Recent research clearly demonstrates that white adipose tissue surrounding the ovaries controls ovarian function through paracrine interactions (Yang et al. 2018). In POAT-deficient mice, the overall estrogens and gonadotropin levels were altered with consequent disturbance to the estrous cycle (Wang et al. 2017). Furthermore, removal of POAT resulted in delayed antral follicle development, increased number of atretic follicles, decreased intraovarian steroidogenic enzyme expression and lipid accumulation, which might reduce the availability of substrate for local steroid production (Yang et al. 2018). Adipose tissue is well known as a large endocrine tissue that can also store and metabolize VD3 (Abbas 2017). However, information on VD3 metabolism in gonadal adipose tissue is scarce. Recent data showed hypertrophied adipocytes and enhanced inflammation in POAT under dietary restriction of VD3 in a mouse model of menopause (Borges et al. 2020), indicating a link between VD3 deficiency and POAT function. Considering the role of POAT in ovarian processes, its endocrine function and the occurrence of hypovitaminosis D3 in PCOS women, an examination of VD3 metabolism in gonadal adipose tissue around polycystic ovaries appears to be required.

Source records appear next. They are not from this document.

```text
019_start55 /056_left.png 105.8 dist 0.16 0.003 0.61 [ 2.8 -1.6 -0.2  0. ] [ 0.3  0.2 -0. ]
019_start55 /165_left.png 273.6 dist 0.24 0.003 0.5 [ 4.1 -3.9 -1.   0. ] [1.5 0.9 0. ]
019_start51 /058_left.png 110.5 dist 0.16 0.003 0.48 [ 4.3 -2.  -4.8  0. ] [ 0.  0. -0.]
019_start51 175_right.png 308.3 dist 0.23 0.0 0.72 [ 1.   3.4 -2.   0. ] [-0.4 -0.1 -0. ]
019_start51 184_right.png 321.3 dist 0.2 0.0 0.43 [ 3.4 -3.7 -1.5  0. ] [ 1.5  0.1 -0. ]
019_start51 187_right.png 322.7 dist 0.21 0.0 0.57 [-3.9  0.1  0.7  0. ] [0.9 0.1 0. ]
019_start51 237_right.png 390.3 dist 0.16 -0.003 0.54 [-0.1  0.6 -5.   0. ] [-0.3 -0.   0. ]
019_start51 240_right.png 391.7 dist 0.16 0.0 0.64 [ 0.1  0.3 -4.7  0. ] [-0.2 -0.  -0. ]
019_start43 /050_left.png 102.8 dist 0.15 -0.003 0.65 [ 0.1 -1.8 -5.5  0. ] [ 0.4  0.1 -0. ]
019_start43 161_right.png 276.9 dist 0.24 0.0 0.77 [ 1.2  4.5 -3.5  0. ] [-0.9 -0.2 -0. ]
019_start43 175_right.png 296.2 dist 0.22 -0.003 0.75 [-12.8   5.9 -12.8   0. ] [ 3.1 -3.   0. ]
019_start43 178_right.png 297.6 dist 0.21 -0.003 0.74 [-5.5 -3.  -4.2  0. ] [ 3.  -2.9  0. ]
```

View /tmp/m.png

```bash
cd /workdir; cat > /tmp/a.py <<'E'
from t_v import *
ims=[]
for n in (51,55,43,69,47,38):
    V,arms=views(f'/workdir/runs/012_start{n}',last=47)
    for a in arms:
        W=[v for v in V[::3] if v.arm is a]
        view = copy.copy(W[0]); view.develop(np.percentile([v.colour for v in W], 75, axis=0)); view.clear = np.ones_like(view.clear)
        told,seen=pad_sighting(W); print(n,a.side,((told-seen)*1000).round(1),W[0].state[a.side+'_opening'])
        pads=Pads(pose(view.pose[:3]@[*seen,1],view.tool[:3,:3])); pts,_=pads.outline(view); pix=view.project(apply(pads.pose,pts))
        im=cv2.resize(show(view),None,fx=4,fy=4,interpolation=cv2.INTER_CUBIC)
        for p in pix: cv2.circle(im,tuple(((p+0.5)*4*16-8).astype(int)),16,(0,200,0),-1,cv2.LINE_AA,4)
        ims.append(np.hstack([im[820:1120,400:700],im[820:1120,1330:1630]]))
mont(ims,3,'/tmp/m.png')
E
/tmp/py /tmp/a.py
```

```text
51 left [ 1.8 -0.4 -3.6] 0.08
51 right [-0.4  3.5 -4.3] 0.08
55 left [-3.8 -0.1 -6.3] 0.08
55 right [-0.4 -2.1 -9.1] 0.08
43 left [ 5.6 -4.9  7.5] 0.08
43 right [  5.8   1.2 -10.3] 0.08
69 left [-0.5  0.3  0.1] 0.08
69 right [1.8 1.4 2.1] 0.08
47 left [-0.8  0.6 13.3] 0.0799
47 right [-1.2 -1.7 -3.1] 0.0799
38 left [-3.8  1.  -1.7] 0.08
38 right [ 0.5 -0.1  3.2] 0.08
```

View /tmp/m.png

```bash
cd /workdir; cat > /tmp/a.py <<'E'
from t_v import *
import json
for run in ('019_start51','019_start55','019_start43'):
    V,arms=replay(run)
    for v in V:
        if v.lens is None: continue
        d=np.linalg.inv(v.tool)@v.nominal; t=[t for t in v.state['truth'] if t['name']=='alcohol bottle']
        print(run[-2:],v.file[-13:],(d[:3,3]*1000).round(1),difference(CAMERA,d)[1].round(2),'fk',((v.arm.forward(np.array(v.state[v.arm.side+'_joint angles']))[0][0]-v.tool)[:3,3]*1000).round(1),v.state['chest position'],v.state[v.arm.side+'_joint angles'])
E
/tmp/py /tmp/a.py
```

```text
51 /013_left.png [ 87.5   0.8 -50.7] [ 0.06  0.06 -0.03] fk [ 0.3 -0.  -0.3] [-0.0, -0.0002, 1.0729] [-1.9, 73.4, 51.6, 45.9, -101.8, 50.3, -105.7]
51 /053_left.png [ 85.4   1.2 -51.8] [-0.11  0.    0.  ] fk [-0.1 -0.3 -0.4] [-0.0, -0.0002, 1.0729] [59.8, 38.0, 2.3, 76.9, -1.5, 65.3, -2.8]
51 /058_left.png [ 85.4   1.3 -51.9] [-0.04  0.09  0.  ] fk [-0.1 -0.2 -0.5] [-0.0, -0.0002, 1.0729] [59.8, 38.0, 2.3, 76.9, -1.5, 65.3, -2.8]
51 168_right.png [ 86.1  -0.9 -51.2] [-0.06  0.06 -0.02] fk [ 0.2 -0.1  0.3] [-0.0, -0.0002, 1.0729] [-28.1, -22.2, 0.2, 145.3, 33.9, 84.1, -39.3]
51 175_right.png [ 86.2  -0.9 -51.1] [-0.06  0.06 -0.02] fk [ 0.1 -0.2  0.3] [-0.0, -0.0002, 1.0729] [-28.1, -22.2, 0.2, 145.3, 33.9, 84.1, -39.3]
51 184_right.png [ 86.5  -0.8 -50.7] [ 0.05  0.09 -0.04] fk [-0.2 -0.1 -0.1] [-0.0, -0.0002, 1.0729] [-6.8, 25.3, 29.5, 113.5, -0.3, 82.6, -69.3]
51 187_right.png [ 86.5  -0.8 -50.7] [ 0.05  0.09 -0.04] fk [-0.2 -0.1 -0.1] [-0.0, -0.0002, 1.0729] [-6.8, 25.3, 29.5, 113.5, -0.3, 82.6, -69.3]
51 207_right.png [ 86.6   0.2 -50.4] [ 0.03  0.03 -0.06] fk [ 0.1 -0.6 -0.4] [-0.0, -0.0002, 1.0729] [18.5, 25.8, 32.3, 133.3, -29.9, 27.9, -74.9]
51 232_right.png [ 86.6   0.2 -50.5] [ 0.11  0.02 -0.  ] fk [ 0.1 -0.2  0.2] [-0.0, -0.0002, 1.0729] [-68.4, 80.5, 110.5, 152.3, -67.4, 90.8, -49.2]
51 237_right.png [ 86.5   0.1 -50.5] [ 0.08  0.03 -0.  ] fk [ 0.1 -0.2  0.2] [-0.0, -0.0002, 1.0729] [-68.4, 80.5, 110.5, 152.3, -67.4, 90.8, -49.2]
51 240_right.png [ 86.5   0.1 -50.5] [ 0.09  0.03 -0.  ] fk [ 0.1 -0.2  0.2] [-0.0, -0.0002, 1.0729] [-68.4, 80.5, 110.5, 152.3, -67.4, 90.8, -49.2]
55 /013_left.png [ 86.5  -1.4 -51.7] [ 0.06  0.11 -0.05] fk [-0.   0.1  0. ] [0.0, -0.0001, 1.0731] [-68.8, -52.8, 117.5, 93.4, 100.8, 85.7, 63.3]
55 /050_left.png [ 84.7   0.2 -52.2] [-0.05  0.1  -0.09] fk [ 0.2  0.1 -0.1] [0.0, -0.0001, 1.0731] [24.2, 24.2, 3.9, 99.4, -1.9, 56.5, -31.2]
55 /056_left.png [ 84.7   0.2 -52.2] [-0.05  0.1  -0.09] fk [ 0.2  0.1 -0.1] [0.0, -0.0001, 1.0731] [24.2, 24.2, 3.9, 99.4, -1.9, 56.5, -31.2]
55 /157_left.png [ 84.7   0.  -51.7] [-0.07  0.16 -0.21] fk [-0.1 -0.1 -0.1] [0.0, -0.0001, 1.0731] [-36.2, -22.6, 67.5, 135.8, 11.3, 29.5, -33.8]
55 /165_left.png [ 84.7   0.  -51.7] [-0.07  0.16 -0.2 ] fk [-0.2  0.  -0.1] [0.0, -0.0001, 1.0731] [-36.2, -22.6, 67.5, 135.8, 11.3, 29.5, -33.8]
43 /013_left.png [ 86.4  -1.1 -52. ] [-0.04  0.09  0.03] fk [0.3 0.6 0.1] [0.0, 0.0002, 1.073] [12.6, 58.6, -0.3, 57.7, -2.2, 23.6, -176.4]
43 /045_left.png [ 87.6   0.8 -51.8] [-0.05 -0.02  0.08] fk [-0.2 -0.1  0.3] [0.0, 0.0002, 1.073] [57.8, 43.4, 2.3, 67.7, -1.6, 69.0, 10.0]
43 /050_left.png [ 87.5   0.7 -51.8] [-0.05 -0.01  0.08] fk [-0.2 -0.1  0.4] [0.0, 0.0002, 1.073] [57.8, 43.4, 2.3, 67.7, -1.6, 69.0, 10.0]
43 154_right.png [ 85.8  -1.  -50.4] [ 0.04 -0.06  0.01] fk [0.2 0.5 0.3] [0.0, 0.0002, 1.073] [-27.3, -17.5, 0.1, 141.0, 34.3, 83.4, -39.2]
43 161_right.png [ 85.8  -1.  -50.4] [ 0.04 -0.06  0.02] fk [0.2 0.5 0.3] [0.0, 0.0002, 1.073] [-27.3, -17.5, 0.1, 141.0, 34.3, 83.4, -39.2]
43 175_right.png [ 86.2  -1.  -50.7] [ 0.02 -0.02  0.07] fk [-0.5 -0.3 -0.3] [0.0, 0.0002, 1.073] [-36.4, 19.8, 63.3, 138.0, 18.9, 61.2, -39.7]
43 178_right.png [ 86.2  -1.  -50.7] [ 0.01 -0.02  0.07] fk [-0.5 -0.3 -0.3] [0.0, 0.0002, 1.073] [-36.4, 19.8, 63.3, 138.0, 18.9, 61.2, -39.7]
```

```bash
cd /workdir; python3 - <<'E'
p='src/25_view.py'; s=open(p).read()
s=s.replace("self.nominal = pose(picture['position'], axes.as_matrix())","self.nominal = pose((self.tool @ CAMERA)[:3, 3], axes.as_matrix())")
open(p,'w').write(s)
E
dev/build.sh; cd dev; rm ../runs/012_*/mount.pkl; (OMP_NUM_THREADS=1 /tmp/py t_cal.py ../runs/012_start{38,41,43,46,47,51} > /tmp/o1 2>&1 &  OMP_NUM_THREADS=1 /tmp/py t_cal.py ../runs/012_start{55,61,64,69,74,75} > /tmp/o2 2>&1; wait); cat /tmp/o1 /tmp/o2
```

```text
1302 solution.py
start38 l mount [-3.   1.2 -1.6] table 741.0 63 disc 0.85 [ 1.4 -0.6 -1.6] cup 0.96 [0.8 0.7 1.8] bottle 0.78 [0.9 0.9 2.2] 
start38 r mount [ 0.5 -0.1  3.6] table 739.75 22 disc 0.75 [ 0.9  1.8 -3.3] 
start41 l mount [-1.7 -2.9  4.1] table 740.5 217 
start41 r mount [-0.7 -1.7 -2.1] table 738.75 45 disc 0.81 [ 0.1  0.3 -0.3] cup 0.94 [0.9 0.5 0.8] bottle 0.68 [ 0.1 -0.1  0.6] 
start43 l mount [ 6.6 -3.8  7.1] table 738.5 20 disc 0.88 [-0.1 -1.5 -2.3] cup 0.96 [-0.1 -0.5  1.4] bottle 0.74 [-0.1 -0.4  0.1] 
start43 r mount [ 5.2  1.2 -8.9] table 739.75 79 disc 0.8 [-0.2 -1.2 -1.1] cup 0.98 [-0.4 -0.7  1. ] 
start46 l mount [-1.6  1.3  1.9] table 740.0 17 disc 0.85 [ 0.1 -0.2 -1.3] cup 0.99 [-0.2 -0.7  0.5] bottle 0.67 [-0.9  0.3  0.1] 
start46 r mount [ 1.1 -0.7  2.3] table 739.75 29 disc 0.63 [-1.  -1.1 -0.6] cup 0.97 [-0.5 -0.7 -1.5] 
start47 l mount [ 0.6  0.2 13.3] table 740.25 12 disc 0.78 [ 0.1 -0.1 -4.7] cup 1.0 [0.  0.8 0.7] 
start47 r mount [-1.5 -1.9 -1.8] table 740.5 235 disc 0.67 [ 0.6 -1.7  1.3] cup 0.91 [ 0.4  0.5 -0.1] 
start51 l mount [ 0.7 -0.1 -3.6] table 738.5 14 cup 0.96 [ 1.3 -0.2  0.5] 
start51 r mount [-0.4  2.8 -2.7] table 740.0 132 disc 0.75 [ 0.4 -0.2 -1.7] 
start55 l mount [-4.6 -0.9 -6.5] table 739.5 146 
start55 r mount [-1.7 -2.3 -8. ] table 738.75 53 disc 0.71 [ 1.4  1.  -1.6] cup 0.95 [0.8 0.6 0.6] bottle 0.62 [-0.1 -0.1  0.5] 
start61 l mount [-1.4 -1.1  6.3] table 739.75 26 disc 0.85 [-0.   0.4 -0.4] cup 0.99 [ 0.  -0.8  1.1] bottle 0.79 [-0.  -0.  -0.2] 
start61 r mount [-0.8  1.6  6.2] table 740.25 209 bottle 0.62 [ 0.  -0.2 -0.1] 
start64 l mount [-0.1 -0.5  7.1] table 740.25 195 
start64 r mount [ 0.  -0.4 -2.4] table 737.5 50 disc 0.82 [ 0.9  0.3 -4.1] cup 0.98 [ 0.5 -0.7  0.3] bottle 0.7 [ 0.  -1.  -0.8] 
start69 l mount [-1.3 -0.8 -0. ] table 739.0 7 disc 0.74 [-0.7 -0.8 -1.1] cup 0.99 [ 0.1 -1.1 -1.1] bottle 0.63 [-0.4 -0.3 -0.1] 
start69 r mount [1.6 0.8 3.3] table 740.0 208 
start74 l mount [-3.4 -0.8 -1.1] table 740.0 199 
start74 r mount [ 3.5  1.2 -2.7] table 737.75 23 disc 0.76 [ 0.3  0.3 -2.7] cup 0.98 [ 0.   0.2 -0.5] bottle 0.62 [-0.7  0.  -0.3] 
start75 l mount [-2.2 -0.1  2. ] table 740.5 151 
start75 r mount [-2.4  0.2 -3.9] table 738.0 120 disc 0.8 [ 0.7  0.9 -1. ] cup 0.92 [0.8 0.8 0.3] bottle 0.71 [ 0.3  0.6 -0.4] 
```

The expression of VD3-related molecules, including CYP27B1 and CYP24A1, and VDR has been previously described in adipose tissue (Abbas 2017). However, our current research demonstrates for the first time Cyp27b1, Cyp24a1 and Vdr mRNA expression as well as CYP27B1, CYP24A1 and VDR protein abundance and immunolocalization in rat POAT. In addition, we have found reduced 1,25(OH)2D3 concentration in POAT obtained from PCOS rats in comparison with control groups. Accordingly, rat POAT is a local site of VD3 metabolism. These results are consistent with previous studies showing the production of active VD3 by visceral and subcutaneous adipose tissue (Abbas 2017). The diminished amount of 1,25(OH)2D3 in POAT of letrozole-treated rats was probably due to the decreased Cyp27b1 mRNA expression and CYP27B1 protein abundance observed in this group. Notably, we did not find any changes in CYP24A1 and VDR expression at mRNA and protein level between studied groups. In adipose tissue, CYP27B1 level is lower in obese than lean women, whereas CYP24A1 expression does not differ between them (Wamberg et al. 2013) explaining obesity associated VD3 deficiency. This seems to apply to VD3 deficiency in PCOS accompanied by obesity. It is plausible that obese people degrade more VD3 in their adipose tissue via CYP24A1 than lean ones. Thus, these data could support the hypothesis of an increased catabolism of VD in obesity besides unchanged CYP24A1 expression (Vranić et al. 2019). Obesity results from the increase in adipocyte number and size (Abbas 2017). Herein we have noted adipocyte hypertrophy in letrozole-treated animals when compared with the control in diestrus, but not when compared with the proestrus control. There are discrepancies between literature reports on the effect of letrozole on adipocyte size in rats. One study revealed enlargement (Mannerås et al. 2007), while another found no change (Caldwell et al. 2014). It should be stressed that neither study was related to POAT.

In conclusion, our results provide novel evidence of disrupted VD3 metabolism in the ovary and POAT of rats with induced PCOS. The reduced 1,25(OH)2D3 concentration in those tissues suggests that they contribute to the VD3 deficiency observed in PCOS and might be implicated in PCOS pathogenesis. Furthermore, the letrozole-induced PCOS rat model exhibiting decreased 25OHD plasma level may be valuable for further studies on the role of VD3 deficiency in this reproductive disorder.